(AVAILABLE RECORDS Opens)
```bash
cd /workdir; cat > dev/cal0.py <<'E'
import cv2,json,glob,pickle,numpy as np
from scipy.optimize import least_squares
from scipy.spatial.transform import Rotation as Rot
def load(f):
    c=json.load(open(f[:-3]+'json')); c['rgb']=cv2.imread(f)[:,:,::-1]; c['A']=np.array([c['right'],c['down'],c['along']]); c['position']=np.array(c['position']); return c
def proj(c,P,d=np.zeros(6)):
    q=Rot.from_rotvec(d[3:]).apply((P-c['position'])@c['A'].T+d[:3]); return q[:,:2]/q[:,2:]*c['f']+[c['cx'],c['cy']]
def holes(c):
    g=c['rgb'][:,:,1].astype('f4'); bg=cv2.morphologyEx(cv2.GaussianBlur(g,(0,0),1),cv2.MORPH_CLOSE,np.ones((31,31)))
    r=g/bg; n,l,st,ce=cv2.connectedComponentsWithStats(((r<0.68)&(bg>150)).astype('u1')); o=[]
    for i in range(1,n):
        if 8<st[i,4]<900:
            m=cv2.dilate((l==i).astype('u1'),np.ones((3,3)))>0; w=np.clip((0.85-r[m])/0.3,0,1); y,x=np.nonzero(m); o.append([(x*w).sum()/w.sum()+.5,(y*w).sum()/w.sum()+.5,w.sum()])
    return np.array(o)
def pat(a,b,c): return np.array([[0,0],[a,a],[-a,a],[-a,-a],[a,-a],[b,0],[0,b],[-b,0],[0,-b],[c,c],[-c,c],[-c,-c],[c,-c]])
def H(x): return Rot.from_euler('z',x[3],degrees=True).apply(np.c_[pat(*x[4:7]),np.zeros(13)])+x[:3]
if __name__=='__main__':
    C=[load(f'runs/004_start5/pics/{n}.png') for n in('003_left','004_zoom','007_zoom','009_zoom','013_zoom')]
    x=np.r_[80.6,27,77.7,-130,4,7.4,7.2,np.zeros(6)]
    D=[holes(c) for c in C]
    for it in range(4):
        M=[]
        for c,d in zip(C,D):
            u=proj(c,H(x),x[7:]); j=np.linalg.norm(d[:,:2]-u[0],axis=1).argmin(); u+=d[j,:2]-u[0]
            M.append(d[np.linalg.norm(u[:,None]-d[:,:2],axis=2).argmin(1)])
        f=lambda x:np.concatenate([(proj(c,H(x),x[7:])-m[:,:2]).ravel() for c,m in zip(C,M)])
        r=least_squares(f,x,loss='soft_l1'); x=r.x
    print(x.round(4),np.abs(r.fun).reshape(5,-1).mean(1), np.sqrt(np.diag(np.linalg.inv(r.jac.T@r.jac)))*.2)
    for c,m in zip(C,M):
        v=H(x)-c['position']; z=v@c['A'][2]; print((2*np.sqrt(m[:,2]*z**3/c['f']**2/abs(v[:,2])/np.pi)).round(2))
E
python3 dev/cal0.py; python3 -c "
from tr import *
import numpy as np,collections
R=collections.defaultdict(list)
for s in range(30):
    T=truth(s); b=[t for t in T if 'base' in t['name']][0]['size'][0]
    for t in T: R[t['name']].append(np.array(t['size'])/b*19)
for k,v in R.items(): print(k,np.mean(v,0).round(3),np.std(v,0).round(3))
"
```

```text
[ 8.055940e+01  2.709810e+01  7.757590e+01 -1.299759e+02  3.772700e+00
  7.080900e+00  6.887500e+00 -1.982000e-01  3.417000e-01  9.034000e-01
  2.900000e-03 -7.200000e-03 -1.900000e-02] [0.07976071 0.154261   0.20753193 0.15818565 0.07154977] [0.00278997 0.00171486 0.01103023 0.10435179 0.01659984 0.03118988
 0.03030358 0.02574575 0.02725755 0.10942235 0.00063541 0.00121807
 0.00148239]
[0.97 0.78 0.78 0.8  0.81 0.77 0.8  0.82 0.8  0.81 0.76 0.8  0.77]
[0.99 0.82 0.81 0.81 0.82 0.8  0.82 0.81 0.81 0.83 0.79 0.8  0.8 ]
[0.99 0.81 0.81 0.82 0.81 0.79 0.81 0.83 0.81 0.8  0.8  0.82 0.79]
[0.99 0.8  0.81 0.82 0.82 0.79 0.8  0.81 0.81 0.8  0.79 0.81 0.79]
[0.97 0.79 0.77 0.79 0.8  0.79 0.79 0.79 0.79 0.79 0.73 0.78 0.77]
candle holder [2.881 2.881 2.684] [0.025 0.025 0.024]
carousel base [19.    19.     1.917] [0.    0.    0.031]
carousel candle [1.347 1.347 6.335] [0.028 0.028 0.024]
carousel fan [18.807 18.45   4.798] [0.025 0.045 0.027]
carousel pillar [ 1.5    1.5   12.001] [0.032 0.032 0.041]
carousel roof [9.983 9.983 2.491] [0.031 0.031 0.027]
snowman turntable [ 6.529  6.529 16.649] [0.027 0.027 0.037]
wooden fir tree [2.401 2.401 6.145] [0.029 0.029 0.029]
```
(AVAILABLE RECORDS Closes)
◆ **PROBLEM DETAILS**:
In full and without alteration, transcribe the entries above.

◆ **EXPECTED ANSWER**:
```bash
cd /workdir; cat > dev/cal0.py <<'E'
import cv2,json,glob,pickle,numpy as np
from scipy.optimize import least_squares
from scipy.spatial.transform import Rotation as Rot
def load(f):
    c=json.load(open(f[:-3]+'json')); c['rgb']=cv2.imread(f)[:,:,::-1]; c['A']=np.array([c['right'],c['down'],c['along']]); c['position']=np.array(c['position']); return c
def proj(c,P,d=np.zeros(6)):
    q=Rot.from_rotvec(d[3:]).apply((P-c['position'])@c['A'].T+d[:3]); return q[:,:2]/q[:,2:]*c['f']+[c['cx'],c['cy']]
def holes(c):
    g=c['rgb'][:,:,1].astype('f4'); bg=cv2.morphologyEx(cv2.GaussianBlur(g,(0,0),1),cv2.MORPH_CLOSE,np.ones((31,31)))
    r=g/bg; n,l,st,ce=cv2.connectedComponentsWithStats(((r<0.68)&(bg>150)).astype('u1')); o=[]
    for i in range(1,n):
        if 8<st[i,4]<900:
            m=cv2.dilate((l==i).astype('u1'),np.ones((3,3)))>0; w=np.clip((0.85-r[m])/0.3,0,1); y,x=np.nonzero(m); o.append([(x*w).sum()/w.sum()+.5,(y*w).sum()/w.sum()+.5,w.sum()])
    return np.array(o)
def pat(a,b,c): return np.array([[0,0],[a,a],[-a,a],[-a,-a],[a,-a],[b,0],[0,b],[-b,0],[0,-b],[c,c],[-c,c],[-c,-c],[c,-c]])
def H(x): return Rot.from_euler('z',x[3],degrees=True).apply(np.c_[pat(*x[4:7]),np.zeros(13)])+x[:3]
if __name__=='__main__':
    C=[load(f'runs/004_start5/pics/{n}.png') for n in('003_left','004_zoom','007_zoom','009_zoom','013_zoom')]
    x=np.r_[80.6,27,77.7,-130,4,7.4,7.2,np.zeros(6)]
    D=[holes(c) for c in C]
    for it in range(4):
        M=[]
        for c,d in zip(C,D):
            u=proj(c,H(x),x[7:]); j=np.linalg.norm(d[:,:2]-u[0],axis=1).argmin(); u+=d[j,:2]-u[0]
            M.append(d[np.linalg.norm(u[:,None]-d[:,:2],axis=2).argmin(1)])
        f=lambda x:np.concatenate([(proj(c,H(x),x[7:])-m[:,:2]).ravel() for c,m in zip(C,M)])
        r=least_squares(f,x,loss='soft_l1'); x=r.x
    print(x.round(4),np.abs(r.fun).reshape(5,-1).mean(1), np.sqrt(np.diag(np.linalg.inv(r.jac.T@r.jac)))*.2)
    for c,m in zip(C,M):
        v=H(x)-c['position']; z=v@c['A'][2]; print((2*np.sqrt(m[:,2]*z**3/c['f']**2/abs(v[:,2])/np.pi)).round(2))
E
python3 dev/cal0.py; python3 -c "
from tr import *
import numpy as np,collections
R=collections.defaultdict(list)
for s in range(30):
    T=truth(s); b=[t for t in T if 'base' in t['name']][0]['size'][0]
    for t in T: R[t['name']].append(np.array(t['size'])/b*19)
for k,v in R.items(): print(k,np.mean(v,0).round(3),np.std(v,0).round(3))
"
```

```text
[ 8.055940e+01  2.709810e+01  7.757590e+01 -1.299759e+02  3.772700e+00
  7.080900e+00  6.887500e+00 -1.982000e-01  3.417000e-01  9.034000e-01
  2.900000e-03 -7.200000e-03 -1.900000e-02] [0.07976071 0.154261   0.20753193 0.15818565 0.07154977] [0.00278997 0.00171486 0.01103023 0.10435179 0.01659984 0.03118988
 0.03030358 0.02574575 0.02725755 0.10942235 0.00063541 0.00121807
 0.00148239]
[0.97 0.78 0.78 0.8  0.81 0.77 0.8  0.82 0.8  0.81 0.76 0.8  0.77]
[0.99 0.82 0.81 0.81 0.82 0.8  0.82 0.81 0.81 0.83 0.79 0.8  0.8 ]
[0.99 0.81 0.81 0.82 0.81 0.79 0.81 0.83 0.81 0.8  0.8  0.82 0.79]
[0.99 0.8  0.81 0.82 0.82 0.79 0.8  0.81 0.81 0.8  0.79 0.81 0.79]
[0.97 0.79 0.77 0.79 0.8  0.79 0.79 0.79 0.79 0.79 0.73 0.78 0.77]
candle holder [2.881 2.881 2.684] [0.025 0.025 0.024]
carousel base [19.    19.     1.917] [0.    0.    0.031]
carousel candle [1.347 1.347 6.335] [0.028 0.028 0.024]
carousel fan [18.807 18.45   4.798] [0.025 0.045 0.027]
carousel pillar [ 1.5    1.5   12.001] [0.032 0.032 0.041]
carousel roof [9.983 9.983 2.491] [0.031 0.031 0.027]
snowman turntable [ 6.529  6.529 16.649] [0.027 0.027 0.037]
wooden fir tree [2.401 2.401 6.145] [0.029 0.029 0.029]
```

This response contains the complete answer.